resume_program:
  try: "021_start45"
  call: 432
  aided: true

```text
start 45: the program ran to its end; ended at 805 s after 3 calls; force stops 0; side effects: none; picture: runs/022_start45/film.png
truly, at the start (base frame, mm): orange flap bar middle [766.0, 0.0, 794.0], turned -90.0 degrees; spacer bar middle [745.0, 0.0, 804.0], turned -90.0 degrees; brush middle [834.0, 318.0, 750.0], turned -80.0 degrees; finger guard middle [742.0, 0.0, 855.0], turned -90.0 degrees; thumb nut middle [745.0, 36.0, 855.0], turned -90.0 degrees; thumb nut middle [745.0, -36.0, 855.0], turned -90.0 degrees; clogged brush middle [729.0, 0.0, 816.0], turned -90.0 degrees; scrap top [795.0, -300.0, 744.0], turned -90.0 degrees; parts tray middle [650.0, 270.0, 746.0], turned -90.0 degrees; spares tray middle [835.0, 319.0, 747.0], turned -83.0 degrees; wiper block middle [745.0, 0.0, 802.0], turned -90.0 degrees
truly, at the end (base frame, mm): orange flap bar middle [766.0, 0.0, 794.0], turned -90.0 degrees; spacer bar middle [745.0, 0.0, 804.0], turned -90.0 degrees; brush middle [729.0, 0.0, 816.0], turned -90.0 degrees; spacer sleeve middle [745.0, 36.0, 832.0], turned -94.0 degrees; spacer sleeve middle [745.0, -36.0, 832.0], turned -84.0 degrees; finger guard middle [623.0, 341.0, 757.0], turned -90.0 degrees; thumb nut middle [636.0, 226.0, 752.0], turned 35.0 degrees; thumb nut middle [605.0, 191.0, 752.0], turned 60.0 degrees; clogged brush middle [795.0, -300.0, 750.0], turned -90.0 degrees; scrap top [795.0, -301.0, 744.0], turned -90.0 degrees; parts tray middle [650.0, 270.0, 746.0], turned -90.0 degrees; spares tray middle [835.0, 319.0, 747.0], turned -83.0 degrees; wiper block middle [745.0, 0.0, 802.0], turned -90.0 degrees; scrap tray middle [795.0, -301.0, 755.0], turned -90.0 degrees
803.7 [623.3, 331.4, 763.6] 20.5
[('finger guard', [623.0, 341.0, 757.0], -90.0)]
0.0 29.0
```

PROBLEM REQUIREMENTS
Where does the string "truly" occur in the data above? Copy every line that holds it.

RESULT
truly, at the start (base frame, mm): orange flap bar middle [766.0, 0.0, 794.0], turned -90.0 degrees; spacer bar middle [745.0, 0.0, 804.0], turned -90.0 degrees; brush middle [834.0, 318.0, 750.0], turned -80.0 degrees; finger guard middle [742.0, 0.0, 855.0], turned -90.0 degrees; thumb nut middle [745.0, 36.0, 855.0], turned -90.0 degrees; thumb nut middle [745.0, -36.0, 855.0], turned -90.0 degrees; clogged brush middle [729.0, 0.0, 816.0], turned -90.0 degrees; scrap top [795.0, -300.0, 744.0], turned -90.0 degrees; parts tray middle [650.0, 270.0, 746.0], turned -90.0 degrees; spares tray middle [835.0, 319.0, 747.0], turned -83.0 degrees; wiper block middle [745.0, 0.0, 802.0], turned -90.0 degrees
truly, at the end (base frame, mm): orange flap bar middle [766.0, 0.0, 794.0], turned -90.0 degrees; spacer bar middle [745.0, 0.0, 804.0], turned -90.0 degrees; brush middle [729.0, 0.0, 816.0], turned -90.0 degrees; spacer sleeve middle [745.0, 36.0, 832.0], turned -94.0 degrees; spacer sleeve middle [745.0, -36.0, 832.0], turned -84.0 degrees; finger guard middle [623.0, 341.0, 757.0], turned -90.0 degrees; thumb nut middle [636.0, 226.0, 752.0], turned 35.0 degrees; thumb nut middle [605.0, 191.0, 752.0], turned 60.0 degrees; clogged brush middle [795.0, -300.0, 750.0], turned -90.0 degrees; scrap top [795.0, -301.0, 744.0], turned -90.0 degrees; parts tray middle [650.0, 270.0, 746.0], turned -90.0 degrees; spares tray middle [835.0, 319.0, 747.0], turned -83.0 degrees; wiper block middle [745.0, 0.0, 802.0], turned -90.0 degrees; scrap tray middle [795.0, -301.0, 755.0], turned -90.0 degrees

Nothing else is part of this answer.